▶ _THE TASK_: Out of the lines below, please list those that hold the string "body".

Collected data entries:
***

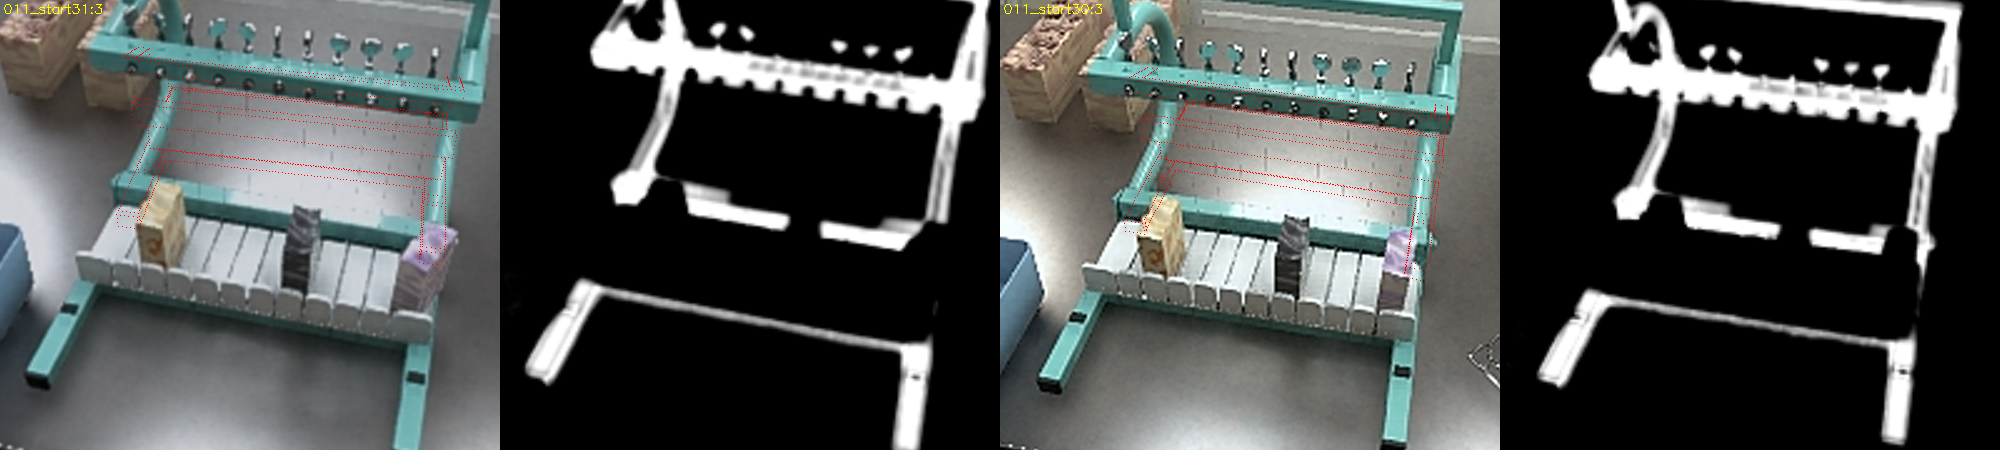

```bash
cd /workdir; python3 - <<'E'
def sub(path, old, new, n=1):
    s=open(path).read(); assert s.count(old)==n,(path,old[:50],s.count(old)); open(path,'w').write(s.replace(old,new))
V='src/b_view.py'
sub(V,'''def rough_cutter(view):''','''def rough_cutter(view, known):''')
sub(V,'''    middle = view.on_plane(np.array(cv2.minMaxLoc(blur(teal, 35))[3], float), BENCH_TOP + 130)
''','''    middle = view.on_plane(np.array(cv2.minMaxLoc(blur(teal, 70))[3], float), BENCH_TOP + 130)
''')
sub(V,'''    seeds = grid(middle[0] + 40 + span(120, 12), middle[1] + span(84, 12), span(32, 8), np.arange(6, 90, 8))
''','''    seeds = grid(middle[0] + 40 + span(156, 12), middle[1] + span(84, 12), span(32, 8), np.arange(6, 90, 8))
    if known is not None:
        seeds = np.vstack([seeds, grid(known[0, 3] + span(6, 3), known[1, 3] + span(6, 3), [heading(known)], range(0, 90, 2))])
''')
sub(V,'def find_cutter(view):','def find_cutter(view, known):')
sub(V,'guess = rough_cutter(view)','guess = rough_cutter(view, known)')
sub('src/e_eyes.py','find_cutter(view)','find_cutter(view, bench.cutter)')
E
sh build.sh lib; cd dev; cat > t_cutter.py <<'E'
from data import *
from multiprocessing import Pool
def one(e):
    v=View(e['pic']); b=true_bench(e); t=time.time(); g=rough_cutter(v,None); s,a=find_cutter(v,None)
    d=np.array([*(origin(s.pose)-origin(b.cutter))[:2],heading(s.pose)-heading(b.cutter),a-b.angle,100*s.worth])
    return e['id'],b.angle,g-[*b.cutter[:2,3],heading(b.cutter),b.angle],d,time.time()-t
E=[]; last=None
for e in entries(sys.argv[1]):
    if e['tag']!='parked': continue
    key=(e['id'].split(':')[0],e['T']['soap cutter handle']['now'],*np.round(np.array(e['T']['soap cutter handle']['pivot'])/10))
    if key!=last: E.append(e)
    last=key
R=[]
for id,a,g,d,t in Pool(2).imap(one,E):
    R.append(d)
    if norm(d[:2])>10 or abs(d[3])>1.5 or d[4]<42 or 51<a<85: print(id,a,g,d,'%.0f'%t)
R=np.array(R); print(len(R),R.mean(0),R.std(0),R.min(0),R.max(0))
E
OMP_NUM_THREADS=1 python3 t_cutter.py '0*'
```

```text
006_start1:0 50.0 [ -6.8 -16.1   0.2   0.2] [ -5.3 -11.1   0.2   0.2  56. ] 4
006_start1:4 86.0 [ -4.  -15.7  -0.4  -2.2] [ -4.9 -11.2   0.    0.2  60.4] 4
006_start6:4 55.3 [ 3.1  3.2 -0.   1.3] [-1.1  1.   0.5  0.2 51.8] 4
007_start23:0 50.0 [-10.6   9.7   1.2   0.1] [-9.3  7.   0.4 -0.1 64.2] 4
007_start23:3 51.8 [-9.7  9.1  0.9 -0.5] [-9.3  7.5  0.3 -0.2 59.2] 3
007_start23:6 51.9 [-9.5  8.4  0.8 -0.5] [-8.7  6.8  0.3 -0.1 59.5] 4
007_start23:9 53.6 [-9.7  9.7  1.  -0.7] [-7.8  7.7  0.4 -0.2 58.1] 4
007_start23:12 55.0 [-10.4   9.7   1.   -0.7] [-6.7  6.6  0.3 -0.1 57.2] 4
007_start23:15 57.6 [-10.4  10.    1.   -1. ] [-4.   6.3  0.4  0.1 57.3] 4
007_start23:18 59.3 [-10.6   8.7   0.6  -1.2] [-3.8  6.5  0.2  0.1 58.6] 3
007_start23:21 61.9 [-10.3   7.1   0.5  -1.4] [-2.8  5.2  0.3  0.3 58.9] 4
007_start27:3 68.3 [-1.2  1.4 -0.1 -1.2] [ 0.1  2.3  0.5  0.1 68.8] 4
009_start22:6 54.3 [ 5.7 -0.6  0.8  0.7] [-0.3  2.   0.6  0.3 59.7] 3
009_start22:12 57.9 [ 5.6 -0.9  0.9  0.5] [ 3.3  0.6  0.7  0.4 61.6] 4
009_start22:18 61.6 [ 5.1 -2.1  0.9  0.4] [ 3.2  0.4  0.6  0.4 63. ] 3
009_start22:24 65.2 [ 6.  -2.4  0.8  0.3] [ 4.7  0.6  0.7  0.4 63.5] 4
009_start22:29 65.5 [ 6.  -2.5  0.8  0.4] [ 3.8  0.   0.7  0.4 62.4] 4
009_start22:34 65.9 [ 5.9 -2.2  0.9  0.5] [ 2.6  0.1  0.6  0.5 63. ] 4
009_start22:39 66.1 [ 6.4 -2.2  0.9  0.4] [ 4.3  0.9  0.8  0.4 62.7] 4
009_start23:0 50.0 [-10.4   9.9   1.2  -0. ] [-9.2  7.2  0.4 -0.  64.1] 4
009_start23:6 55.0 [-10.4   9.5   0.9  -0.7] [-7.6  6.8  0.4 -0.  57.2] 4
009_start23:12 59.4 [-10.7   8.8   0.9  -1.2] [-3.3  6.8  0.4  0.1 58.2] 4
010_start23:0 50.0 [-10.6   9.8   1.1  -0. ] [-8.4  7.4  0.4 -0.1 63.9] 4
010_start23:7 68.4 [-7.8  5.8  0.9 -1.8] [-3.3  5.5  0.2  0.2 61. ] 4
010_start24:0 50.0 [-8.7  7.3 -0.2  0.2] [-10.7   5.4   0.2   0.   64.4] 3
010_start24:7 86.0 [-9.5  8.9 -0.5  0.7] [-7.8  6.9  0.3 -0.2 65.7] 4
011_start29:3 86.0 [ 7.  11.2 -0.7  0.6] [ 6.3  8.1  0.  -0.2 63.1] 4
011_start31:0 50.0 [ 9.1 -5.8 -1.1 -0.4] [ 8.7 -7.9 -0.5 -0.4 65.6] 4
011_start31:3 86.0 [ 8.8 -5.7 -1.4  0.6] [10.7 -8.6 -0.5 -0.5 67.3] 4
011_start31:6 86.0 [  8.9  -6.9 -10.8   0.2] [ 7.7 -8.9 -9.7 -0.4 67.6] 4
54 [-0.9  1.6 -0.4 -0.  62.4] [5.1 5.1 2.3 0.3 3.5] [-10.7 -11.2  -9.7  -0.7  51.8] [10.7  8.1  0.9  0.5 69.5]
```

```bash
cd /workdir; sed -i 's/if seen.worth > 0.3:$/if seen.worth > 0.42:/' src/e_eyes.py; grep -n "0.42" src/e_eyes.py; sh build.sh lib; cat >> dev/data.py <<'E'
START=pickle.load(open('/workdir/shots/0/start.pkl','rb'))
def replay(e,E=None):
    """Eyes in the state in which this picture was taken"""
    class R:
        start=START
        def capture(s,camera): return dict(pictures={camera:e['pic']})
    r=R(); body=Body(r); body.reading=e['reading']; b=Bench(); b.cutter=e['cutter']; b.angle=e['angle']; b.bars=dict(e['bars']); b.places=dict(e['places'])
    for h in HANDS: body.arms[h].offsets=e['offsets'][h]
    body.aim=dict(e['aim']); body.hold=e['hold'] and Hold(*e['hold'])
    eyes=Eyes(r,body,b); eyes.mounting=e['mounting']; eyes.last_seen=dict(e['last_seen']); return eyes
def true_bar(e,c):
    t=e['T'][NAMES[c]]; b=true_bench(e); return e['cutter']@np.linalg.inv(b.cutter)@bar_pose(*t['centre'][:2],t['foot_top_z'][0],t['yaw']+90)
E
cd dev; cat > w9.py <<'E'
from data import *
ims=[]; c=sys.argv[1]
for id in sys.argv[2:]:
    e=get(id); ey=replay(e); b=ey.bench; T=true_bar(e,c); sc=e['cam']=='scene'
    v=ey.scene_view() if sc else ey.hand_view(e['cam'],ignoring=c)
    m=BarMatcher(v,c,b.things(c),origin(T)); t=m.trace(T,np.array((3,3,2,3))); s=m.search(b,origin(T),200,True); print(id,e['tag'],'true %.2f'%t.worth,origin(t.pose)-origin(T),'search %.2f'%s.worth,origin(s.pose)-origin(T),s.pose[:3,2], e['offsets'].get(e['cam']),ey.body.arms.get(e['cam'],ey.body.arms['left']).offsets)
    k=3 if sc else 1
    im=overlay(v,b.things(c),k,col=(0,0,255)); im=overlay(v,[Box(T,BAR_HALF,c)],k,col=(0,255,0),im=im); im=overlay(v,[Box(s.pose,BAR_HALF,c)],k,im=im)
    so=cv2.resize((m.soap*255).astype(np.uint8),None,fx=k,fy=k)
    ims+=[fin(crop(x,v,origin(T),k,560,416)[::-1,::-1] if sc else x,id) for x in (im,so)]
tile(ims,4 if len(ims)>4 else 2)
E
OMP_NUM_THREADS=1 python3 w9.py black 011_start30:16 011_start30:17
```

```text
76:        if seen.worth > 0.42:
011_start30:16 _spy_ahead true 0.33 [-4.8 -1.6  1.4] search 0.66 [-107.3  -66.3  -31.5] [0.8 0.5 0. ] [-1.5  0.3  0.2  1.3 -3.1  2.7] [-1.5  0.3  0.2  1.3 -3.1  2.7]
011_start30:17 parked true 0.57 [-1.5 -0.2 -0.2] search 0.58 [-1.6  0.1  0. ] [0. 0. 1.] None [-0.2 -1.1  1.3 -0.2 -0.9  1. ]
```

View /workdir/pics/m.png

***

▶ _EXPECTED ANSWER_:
    r=R(); body=Body(r); body.reading=e['reading']; b=Bench(); b.cutter=e['cutter']; b.angle=e['angle']; b.bars=dict(e['bars']); b.places=dict(e['places'])
    for h in HANDS: body.arms[h].offsets=e['offsets'][h]
    body.aim=dict(e['aim']); body.hold=e['hold'] and Hold(*e['hold'])
    eyes=Eyes(r,body,b); eyes.mounting=e['mounting']; eyes.last_seen=dict(e['last_seen']); return eyes
    m=BarMatcher(v,c,b.things(c),origin(T)); t=m.trace(T,np.array((3,3,2,3))); s=m.search(b,origin(T),200,True); print(id,e['tag'],'true %.2f'%t.worth,origin(t.pose)-origin(T),'search %.2f'%s.worth,origin(s.pose)-origin(T),s.pose[:3,2], e['offsets'].get(e['cam']),ey.body.arms.get(e['cam'],ey.body.arms['left']).offsets)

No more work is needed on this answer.